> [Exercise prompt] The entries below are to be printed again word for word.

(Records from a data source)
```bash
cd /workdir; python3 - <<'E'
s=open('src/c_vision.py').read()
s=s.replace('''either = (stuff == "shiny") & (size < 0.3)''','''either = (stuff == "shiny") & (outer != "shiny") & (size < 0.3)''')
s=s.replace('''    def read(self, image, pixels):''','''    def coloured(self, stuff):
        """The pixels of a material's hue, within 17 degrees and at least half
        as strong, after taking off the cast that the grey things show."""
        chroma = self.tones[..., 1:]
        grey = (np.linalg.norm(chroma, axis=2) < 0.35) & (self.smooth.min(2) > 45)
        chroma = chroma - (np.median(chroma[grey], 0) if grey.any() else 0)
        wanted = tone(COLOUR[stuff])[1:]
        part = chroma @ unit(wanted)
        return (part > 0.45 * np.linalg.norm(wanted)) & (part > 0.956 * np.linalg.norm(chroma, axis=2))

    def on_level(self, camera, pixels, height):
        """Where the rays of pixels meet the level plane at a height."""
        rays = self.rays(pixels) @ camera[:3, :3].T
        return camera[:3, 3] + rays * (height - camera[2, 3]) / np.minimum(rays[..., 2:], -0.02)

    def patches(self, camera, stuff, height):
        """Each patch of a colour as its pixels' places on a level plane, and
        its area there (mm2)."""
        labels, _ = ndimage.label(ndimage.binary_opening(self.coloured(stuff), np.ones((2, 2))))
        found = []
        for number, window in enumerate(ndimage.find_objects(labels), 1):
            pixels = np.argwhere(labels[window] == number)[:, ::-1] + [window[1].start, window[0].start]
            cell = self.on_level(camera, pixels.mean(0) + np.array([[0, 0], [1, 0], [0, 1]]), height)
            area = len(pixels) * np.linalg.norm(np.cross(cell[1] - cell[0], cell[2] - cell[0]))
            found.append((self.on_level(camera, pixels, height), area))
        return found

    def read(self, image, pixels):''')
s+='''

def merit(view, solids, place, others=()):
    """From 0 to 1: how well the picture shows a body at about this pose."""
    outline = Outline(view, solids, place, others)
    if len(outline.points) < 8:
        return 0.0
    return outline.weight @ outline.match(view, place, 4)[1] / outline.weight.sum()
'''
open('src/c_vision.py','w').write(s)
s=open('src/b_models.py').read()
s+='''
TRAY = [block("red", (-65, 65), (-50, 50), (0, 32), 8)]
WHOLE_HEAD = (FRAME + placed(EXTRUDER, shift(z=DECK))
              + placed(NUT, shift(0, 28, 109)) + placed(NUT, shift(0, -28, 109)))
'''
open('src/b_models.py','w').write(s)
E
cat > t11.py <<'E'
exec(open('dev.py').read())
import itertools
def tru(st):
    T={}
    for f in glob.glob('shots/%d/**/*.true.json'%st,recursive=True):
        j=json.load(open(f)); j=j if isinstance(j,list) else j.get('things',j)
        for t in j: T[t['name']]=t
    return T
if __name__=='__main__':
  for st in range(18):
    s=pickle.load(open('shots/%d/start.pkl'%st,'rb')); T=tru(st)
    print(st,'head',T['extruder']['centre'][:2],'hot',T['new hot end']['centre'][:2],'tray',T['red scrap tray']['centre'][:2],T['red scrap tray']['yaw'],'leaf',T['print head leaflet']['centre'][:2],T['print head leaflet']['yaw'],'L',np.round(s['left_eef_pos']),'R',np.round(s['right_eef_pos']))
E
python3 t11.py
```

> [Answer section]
```bash
cd /workdir; python3 - <<'E'
s=open('src/c_vision.py').read()
s=s.replace('''either = (stuff == "shiny") & (size < 0.3)''','''either = (stuff == "shiny") & (outer != "shiny") & (size < 0.3)''')
s=s.replace('''    def read(self, image, pixels):''','''    def coloured(self, stuff):
        """The pixels of a material's hue, within 17 degrees and at least half
        as strong, after taking off the cast that the grey things show."""
        chroma = self.tones[..., 1:]
        grey = (np.linalg.norm(chroma, axis=2) < 0.35) & (self.smooth.min(2) > 45)
        chroma = chroma - (np.median(chroma[grey], 0) if grey.any() else 0)
        wanted = tone(COLOUR[stuff])[1:]
        part = chroma @ unit(wanted)
        return (part > 0.45 * np.linalg.norm(wanted)) & (part > 0.956 * np.linalg.norm(chroma, axis=2))

    def on_level(self, camera, pixels, height):
        """Where the rays of pixels meet the level plane at a height."""
        rays = self.rays(pixels) @ camera[:3, :3].T
        return camera[:3, 3] + rays * (height - camera[2, 3]) / np.minimum(rays[..., 2:], -0.02)

    def patches(self, camera, stuff, height):
        """Each patch of a colour as its pixels' places on a level plane, and
        its area there (mm2)."""
        labels, _ = ndimage.label(ndimage.binary_opening(self.coloured(stuff), np.ones((2, 2))))
        found = []
        for number, window in enumerate(ndimage.find_objects(labels), 1):
            pixels = np.argwhere(labels[window] == number)[:, ::-1] + [window[1].start, window[0].start]
            cell = self.on_level(camera, pixels.mean(0) + np.array([[0, 0], [1, 0], [0, 1]]), height)
            area = len(pixels) * np.linalg.norm(np.cross(cell[1] - cell[0], cell[2] - cell[0]))
            found.append((self.on_level(camera, pixels, height), area))
        return found

    def read(self, image, pixels):''')
s+='''

def merit(view, solids, place, others=()):
    """From 0 to 1: how well the picture shows a body at about this pose."""
    outline = Outline(view, solids, place, others)
    if len(outline.points) < 8:
        return 0.0
    return outline.weight @ outline.match(view, place, 4)[1] / outline.weight.sum()
'''
open('src/c_vision.py','w').write(s)
s=open('src/b_models.py').read()
s+='''
TRAY = [block("red", (-65, 65), (-50, 50), (0, 32), 8)]
WHOLE_HEAD = (FRAME + placed(EXTRUDER, shift(z=DECK))
              + placed(NUT, shift(0, 28, 109)) + placed(NUT, shift(0, -28, 109)))
'''
open('src/b_models.py','w').write(s)
E
cat > t11.py <<'E'
exec(open('dev.py').read())
import itertools
def tru(st):
    T={}
    for f in glob.glob('shots/%d/**/*.true.json'%st,recursive=True):
        j=json.load(open(f)); j=j if isinstance(j,list) else j.get('things',j)
        for t in j: T[t['name']]=t
    return T
if __name__=='__main__':
  for st in range(18):
    s=pickle.load(open('shots/%d/start.pkl'%st,'rb')); T=tru(st)
    print(st,'head',T['extruder']['centre'][:2],'hot',T['new hot end']['centre'][:2],'tray',T['red scrap tray']['centre'][:2],T['red scrap tray']['yaw'],'leaf',T['print head leaflet']['centre'][:2],T['print head leaflet']['yaw'],'L',np.round(s['left_eef_pos']),'R',np.round(s['right_eef_pos']))
E
python3 t11.py
```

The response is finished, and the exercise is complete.